Ao comentar o uso de modelos digitais para conduzir esses testes, o chefe de validação de programas adaptativos da Pratt & Whitney, Alan Seipt, afirmou: “Surgiu muito entusiasmo pela capacidade disso (…) não se trata apenas de algo que está na mente de alguém nem de um monte de pastas empoeiradas que é preciso folhear para descobrir onde estão as conexões. É uma ferramenta digital e, com apenas alguns botões, dá para entender a situação atual e tomar decisões reais.” Já Alex Johnson, diretor do programa de Propulsão Adaptativa de Próxima Geração (NGAP), declarou: “O que realmente se busca é criar superioridade e domínio aéreo, e isso se consegue mantendo-se pelo menos vários anos, e idealmente décadas, à frente de qualquer adversário potencial.

Além disso, foi indicado que o emprego de ferramentas e modelos digitais permitiu que efetivos da Força Aérea dos EUA obtenham dados em tempo real para verificar o funcionamento dos motores e, a partir dessas informações, fornecer observações de forma bem mais dinâmica. Isso também teria fortalecido uma relação mais transparente entre a instituição e o fabricante, já que se ampliaram o controle e a troca de dados em comparação com outros tipos de desenvolvimento - um ponto relevante pensando no futuro de programas militares em Washington.

Sobre o que é, na prática, esse novo motor adaptativo, a Pratt & Whitney destacou que sua principal vantagem será ajustar funcionamento e desempenho conforme a necessidade da missão. Isso inclui modos em que se prioriza maior empuxo, assim como outros em que a ênfase recai sobre eficiência. Não é um detalhe pequeno: essa capacidade pode permitir que uma aeronave com as características do F-47 atue tanto como uma plataforma furtiva, com o “stealth” como trunfo central, quanto desempenhe como um caça de alto desempenho em combate aéreo - tornando o projeto especialmente flexível para os estrategistas norte-americanos.

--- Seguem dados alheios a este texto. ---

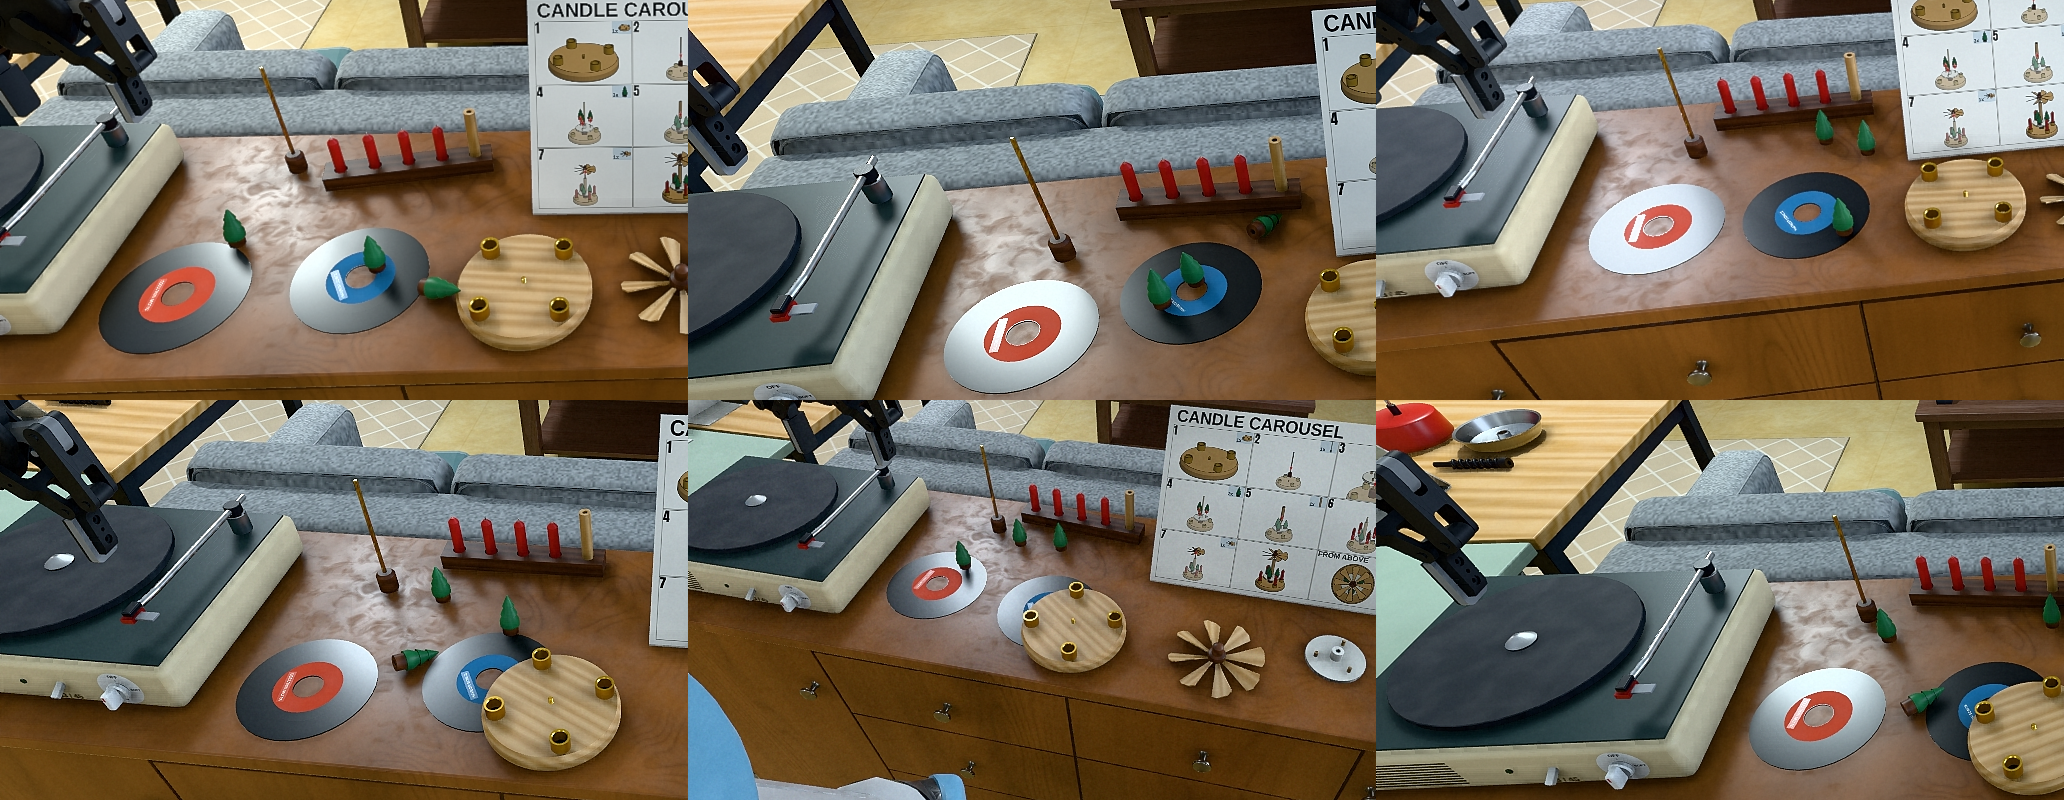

Há ainda relatos recentes apontando que o XA103 poderia atingir velocidades superiores a Mach 2, principalmente graças a uma nova tecnologia de fluxo de ar adaptativo. Isso também se refletiria em maior alcance para a plataforma, além de mais empuxo e uma gestão de assinatura térmica mais eficiente do que em projetos anteriores. Soma-se a isso a expectativa de que o motor gere potência suficiente para viabilizar, no futuro, a integração de tecnologias como armas de energia dirigida e sistemas de inteligência artificial na aeronave.

Por fim, a empresa considera a possibilidade de reduzir de forma significativa os prazos de desenvolvimento em comparação com modelos anteriores, argumentando que o êxito nos testes e a facilidade de intercâmbio de informações poderiam cortar em até 50% o tempo normalmente esperado. Isso deve impactar diretamente a construção do primeiro protótipo do XA103, que é previsto para passar pelos testes de solo até o fim da década atual, levando em conta que a revisão detalhada do projeto já foi superada no início de 2025.